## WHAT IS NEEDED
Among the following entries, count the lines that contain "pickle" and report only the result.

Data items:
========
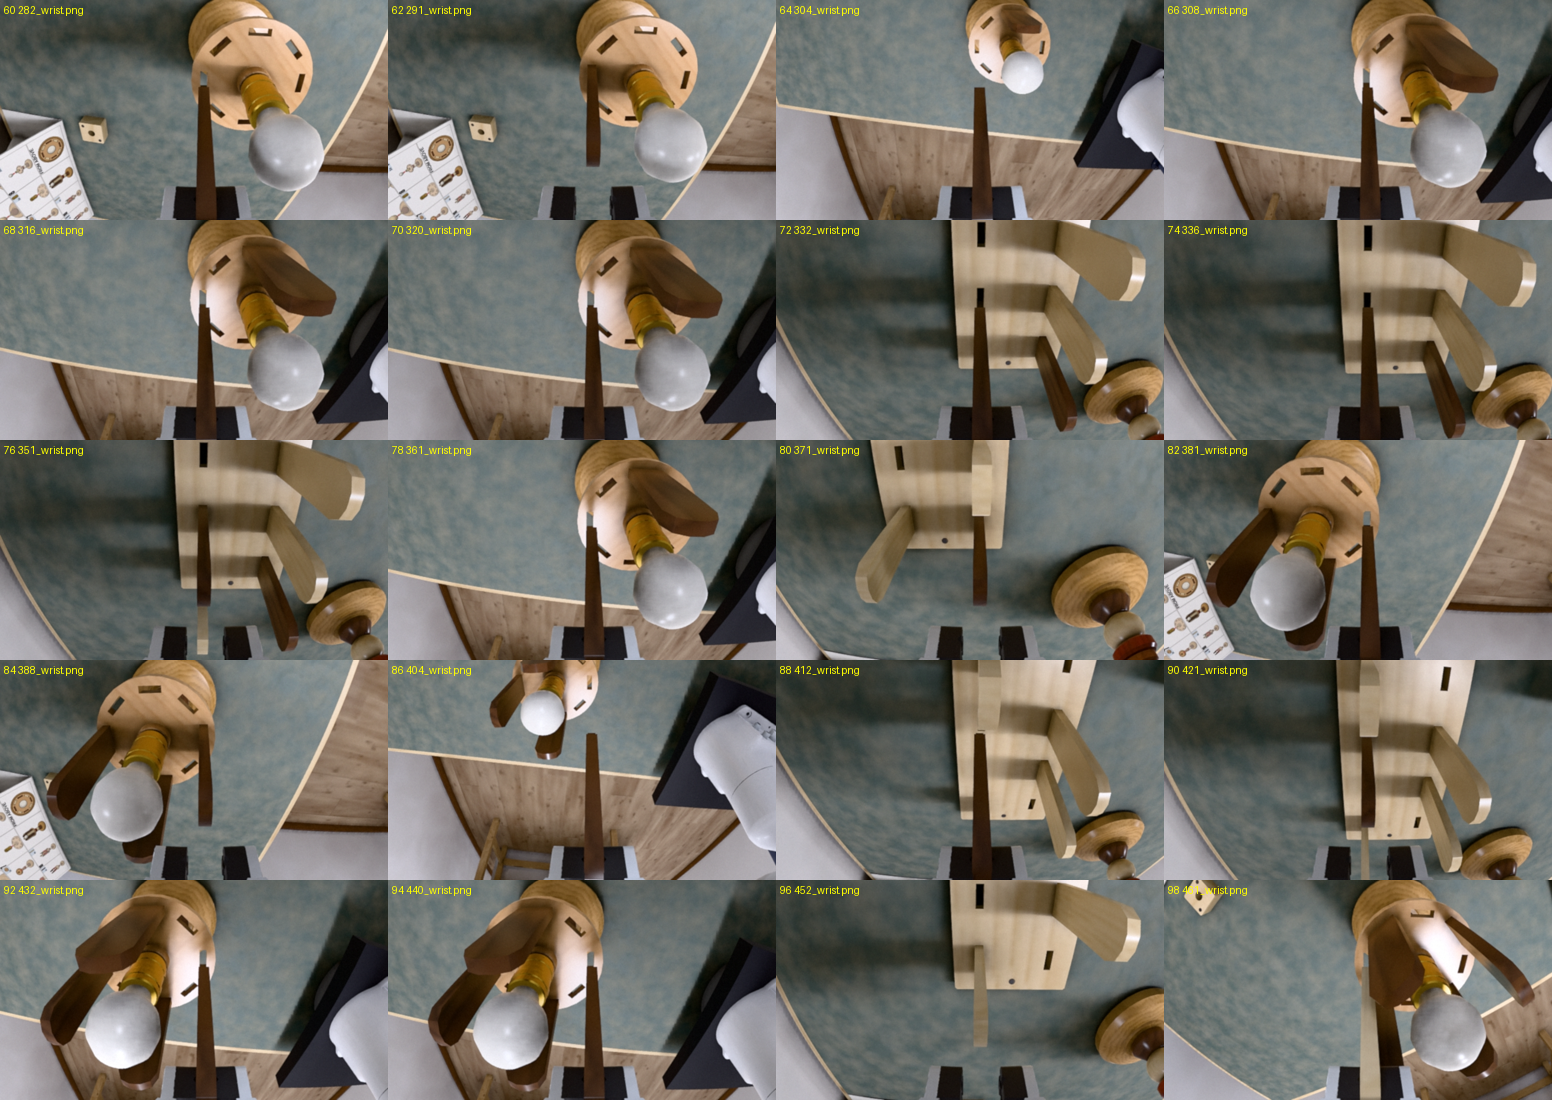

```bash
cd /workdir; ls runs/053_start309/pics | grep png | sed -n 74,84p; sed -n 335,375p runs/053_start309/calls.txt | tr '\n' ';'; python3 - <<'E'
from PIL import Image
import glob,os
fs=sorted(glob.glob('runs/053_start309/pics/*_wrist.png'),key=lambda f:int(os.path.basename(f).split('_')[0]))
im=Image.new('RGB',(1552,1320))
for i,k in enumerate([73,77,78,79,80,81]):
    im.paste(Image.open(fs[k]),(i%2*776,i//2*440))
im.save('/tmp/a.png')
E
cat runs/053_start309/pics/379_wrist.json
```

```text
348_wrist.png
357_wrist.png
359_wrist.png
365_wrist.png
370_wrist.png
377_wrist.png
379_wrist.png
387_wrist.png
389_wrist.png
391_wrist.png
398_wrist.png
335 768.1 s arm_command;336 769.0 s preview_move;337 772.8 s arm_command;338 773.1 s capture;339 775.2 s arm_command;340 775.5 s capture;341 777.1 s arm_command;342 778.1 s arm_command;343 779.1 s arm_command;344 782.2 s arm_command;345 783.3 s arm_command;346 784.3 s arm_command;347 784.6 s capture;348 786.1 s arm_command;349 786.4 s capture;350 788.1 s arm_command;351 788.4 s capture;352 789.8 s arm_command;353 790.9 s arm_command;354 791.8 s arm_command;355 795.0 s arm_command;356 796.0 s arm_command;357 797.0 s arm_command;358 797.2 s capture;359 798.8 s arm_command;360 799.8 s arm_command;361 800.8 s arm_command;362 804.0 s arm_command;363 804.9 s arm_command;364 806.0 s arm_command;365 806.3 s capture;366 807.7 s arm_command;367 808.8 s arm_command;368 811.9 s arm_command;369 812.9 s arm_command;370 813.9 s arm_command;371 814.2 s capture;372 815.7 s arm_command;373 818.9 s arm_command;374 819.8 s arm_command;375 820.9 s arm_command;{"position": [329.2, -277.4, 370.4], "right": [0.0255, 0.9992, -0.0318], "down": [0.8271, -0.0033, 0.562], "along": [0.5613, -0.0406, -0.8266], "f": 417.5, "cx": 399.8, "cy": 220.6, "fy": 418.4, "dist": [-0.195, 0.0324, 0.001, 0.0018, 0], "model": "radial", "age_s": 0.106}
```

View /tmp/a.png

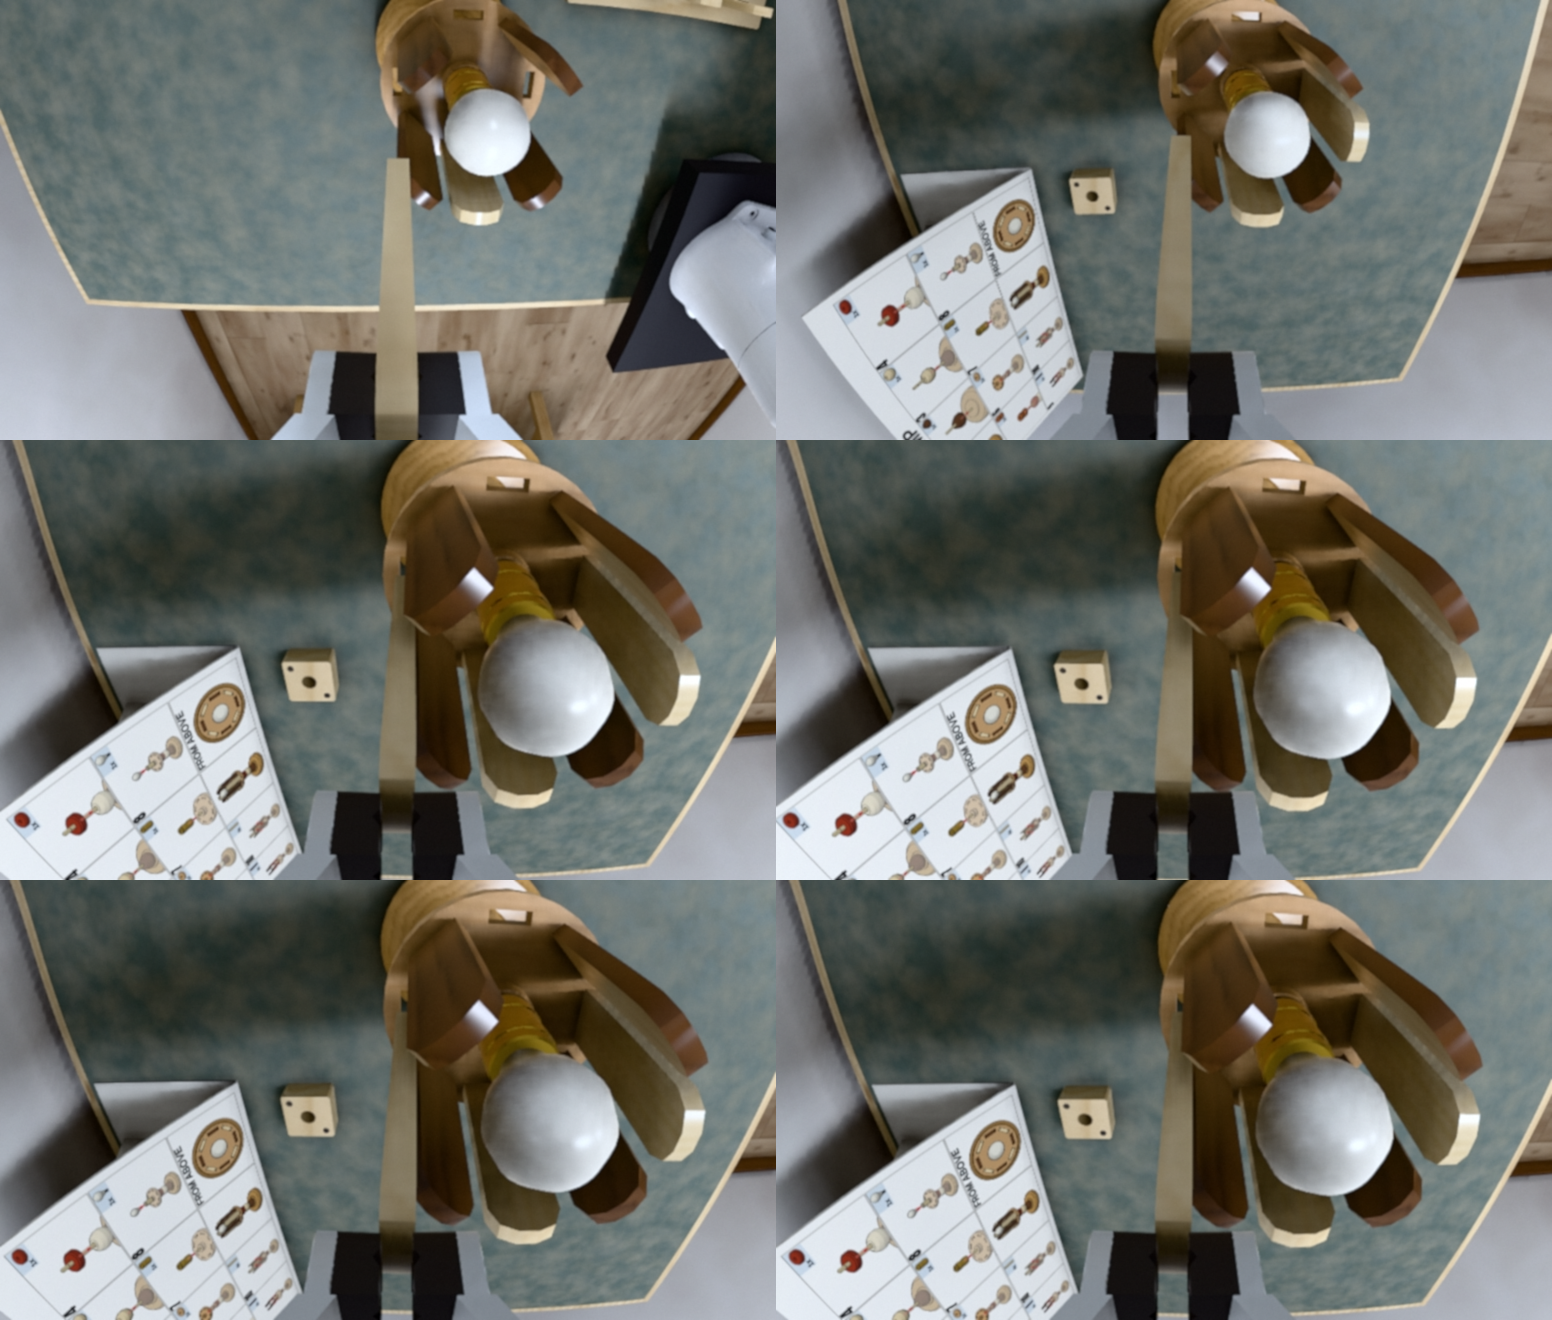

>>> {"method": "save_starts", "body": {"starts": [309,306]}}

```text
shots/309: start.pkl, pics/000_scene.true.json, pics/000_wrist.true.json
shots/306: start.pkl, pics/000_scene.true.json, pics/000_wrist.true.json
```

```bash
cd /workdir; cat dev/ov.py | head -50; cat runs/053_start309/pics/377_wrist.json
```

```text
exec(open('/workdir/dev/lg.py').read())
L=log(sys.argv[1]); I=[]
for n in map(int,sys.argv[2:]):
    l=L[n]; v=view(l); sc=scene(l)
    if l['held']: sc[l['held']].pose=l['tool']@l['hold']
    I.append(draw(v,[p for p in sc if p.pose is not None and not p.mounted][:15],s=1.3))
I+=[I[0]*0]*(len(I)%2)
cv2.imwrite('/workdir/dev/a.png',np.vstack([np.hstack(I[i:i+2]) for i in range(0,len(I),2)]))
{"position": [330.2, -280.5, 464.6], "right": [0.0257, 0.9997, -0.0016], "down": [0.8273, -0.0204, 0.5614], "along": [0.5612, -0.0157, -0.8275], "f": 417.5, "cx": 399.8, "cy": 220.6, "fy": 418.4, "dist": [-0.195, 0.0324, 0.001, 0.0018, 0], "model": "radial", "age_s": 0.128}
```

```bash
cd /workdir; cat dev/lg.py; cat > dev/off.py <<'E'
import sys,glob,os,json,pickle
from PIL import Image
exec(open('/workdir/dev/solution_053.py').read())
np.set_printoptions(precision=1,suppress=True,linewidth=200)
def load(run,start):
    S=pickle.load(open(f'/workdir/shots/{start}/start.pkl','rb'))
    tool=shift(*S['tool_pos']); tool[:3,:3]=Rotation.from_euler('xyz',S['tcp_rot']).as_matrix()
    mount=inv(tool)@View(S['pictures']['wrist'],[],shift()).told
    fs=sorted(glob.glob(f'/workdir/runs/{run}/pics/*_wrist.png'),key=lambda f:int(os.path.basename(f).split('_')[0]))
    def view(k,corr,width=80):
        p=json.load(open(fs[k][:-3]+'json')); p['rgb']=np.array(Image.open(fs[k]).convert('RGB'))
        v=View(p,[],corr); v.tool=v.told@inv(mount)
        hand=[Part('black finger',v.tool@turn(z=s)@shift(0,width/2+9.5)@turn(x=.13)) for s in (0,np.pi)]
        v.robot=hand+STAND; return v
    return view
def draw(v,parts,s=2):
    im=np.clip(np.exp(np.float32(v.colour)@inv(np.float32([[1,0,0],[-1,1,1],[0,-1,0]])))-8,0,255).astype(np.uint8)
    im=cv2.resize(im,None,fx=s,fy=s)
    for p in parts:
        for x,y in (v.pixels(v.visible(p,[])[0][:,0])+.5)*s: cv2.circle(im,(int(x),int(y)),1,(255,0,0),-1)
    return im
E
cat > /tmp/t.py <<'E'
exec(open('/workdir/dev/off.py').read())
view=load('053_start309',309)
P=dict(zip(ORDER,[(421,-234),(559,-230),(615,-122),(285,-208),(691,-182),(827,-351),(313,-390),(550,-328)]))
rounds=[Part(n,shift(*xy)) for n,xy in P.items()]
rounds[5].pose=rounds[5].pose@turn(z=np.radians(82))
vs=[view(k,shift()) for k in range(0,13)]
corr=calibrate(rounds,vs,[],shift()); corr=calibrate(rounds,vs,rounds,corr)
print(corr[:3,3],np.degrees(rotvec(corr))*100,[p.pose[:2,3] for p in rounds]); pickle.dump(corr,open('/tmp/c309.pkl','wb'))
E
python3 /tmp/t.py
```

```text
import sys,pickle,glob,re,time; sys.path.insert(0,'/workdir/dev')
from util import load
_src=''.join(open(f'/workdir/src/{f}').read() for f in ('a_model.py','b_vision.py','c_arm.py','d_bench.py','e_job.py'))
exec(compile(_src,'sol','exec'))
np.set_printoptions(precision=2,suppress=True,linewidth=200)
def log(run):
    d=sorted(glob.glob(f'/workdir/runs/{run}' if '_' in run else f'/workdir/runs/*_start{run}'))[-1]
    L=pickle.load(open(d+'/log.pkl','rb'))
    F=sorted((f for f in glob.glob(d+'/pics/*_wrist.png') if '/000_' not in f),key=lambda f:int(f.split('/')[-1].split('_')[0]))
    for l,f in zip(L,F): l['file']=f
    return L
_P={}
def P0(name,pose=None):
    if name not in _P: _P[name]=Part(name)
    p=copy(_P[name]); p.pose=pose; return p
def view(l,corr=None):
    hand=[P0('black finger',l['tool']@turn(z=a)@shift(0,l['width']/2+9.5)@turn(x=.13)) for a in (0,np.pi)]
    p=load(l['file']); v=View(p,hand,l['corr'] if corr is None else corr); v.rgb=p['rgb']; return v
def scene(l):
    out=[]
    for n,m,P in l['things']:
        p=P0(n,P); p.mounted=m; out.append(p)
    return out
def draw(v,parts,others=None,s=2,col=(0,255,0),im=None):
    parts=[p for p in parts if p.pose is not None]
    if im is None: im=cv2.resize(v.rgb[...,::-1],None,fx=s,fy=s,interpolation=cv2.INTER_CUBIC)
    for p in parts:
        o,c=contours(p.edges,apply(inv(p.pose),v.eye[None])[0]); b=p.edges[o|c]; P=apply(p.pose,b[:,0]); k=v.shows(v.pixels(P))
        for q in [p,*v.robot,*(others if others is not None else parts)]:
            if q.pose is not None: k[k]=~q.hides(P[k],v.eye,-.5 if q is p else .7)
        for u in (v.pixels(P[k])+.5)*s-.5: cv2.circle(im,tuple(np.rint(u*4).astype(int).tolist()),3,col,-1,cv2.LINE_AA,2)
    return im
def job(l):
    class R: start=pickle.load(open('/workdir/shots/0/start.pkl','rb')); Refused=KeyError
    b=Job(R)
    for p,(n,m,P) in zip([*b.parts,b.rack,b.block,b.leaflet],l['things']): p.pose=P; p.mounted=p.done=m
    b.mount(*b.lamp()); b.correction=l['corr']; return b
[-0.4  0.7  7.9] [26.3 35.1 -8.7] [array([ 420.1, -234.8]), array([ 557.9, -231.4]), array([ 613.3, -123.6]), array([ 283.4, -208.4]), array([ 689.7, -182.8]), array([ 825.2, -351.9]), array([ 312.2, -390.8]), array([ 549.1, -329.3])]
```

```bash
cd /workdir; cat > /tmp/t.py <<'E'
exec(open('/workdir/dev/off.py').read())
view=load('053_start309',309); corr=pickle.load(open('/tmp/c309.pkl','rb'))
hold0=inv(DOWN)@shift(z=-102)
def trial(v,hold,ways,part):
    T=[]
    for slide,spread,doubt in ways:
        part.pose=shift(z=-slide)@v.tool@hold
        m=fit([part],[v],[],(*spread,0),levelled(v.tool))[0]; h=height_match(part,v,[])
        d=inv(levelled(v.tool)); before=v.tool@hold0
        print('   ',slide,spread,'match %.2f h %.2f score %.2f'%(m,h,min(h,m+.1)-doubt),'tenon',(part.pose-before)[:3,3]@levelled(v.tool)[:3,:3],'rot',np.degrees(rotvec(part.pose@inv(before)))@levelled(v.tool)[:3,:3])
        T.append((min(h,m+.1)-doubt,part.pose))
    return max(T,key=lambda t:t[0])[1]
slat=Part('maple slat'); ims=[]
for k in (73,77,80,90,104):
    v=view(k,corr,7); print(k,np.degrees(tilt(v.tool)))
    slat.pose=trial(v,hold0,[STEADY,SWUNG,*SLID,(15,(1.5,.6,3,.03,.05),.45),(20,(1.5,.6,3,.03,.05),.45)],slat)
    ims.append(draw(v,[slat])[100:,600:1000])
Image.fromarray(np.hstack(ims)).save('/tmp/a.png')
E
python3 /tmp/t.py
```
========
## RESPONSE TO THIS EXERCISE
7